Tuesday, July 31, 2012

The Great Adventure (Misadventure?): Part 1- Making it to Nevada...


I'm finally typing up and posting the adventure of the last three days, after three days without turning on my computer!  I'll post pictures later... right now I'm just too exhausted to look for the camera and cord and load them!

The adventure began, as adventures tend to do, in an unexpected way (I should have known better than to call it an adventure when I described our cross country trip to Sadie).  We packed carefully and loaded the car on Friday night after Paul got off of work.  I woke up early, showered and got dressed, made sure everyone else was ready, and loaded the last few bags into the car.  It was packed full.  Then we said goodbye to Nini and Gigi and Nani and Grumpa and piled into the van and turned the ignition. 

And nothing happened.  They key simply would not turn.  After a few minutes of trying Pau yielded the drivers seat, and I gave it a try.  You see, all summer our car had been doing this and it had always worked out the same way. Paul would try to turn the key and it wouldn’t budge.  My dad might even give it a try.  At one point one the law enforcement officers at the courthouse even tried.  And then I would drive to wherever the car was, fiddle with the steering wheel for thirty seconds, and give the key a turn and it would start up right away. 

It’s a security feature, I would say to Paul.  You have to turn the wheel and step on the break and it works every time.  Or almost every time at least, because up until Saturday morning it had never taken me more than five minutes to get the key to turn.  On the morning of our expected departure, however, the key just wouldn’t budge. Even for me.  

"Security feature," Paul would later scoff during the following seventy two hours of rubbing in how wrong I had been (It's come up quite a few times, you may not be surprised to know...).  "I thought the key was the security feature." 

Fast forward two hours and the van was being loaded onto a flat bed while I watched tearfully, trying to figure out how we were going to get to Michigan to find a place to live, and then to Florida to get our stuff and then back to Michigan, all before Paul’s classes started. 

I drove with my dad to pick up Paul from the shop where the van was being dropped.  Paul had already called every repair shop he could find in an hour radius and no one could help until Monday morning, which was still forty eight hours away.  We were quoted prices in the $400 range.  Some of the places, that were over an hour away, had the part in the parts shop which was open, but their service department was closed, while others had open service departments with parts shops that wouldn’t be open until Monday, and no one would agree to installing a part from another (open) parts department.

At the local mechanics I sat on a wooden chair outside, gigantically pregnant and teary eyed behind my sunglasses, and prayed as I waited that something would happen, or that I would at least no go crazy thinking about all the things that needed to be done immediately, so we don’t end up homeless in Michigan with classes starting and no place to live. And I hoped that maybe the mechanic would pity the gigantic pregnant woman hanging around and try extra hard to fix her car and save the day.  

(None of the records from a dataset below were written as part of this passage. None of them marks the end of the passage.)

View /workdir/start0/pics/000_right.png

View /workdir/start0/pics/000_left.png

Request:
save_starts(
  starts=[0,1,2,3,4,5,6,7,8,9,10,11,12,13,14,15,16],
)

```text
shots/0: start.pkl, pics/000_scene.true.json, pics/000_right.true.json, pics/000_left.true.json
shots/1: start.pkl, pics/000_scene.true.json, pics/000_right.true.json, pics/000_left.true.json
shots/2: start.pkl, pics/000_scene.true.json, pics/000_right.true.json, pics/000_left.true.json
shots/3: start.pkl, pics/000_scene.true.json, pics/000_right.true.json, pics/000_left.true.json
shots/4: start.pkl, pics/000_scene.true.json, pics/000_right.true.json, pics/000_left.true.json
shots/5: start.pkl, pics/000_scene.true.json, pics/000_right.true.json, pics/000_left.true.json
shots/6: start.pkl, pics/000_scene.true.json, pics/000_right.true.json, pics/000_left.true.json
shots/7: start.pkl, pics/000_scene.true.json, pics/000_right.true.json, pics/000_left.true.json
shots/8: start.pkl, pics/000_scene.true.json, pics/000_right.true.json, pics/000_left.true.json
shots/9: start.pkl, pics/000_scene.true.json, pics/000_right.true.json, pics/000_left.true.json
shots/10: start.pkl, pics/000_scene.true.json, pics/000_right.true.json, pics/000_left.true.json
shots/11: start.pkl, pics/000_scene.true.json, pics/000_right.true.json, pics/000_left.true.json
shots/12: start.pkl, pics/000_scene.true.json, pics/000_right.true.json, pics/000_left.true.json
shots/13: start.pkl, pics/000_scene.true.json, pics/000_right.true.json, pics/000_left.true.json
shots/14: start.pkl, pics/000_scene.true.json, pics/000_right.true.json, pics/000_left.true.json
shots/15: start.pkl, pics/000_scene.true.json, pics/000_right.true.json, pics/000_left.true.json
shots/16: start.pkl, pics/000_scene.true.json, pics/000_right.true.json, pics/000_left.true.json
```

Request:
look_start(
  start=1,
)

The mechanic promised to take a look, but his voice was less than optimistic, and we headed home, resigned to wait until Monday morning.

Less then a mile out of town the phone rang.  It was my mom.  The mechanic had called the house and, with the help of ample graphite (which we had already tried) had gotten the key to turn.  The car was on and, if we really wanted to give it a try, we could.

Back at the repair shop he explained that we couldn’t remove the key from the ignition.  We could turn it back one click, so the engine stopped running, and lock the car.  Then at least we could get on the road two days earlier.

I was willing to take a chance.  After all, anywhere we broke down would be closer to where we were going then where we were at the moment. 

A little after noon (four hours after we’d initially all been buckled in) we all piled into the car and began the long drive east. 

We stopped outside of Reno for dinner at Taco Bell and the girls were both in good spirits. Then it was back on the road where they finally began to doze shortly before we reached Elko, Nevada.  We’d driven 500 miles, and were short of our goal, but glad to be on the road. 

Paul had purchased a club (steering wheel lock) and I draped a blanket over it to hide the key, before we piled into an inexpensive motel for the night that was surprisingly nice (we’d been turned away at two other motels that were full by then… and hadn’t even gone it at motel 6, where there was no parking in the parking lot…).

Our first night on the road was ended and the key was still safely in the ignition.  I was feeling pretty optimistic about how things were working out... but still wondered... would the car make it to Michigan?  Could we find someone to fix it quickly once we were there?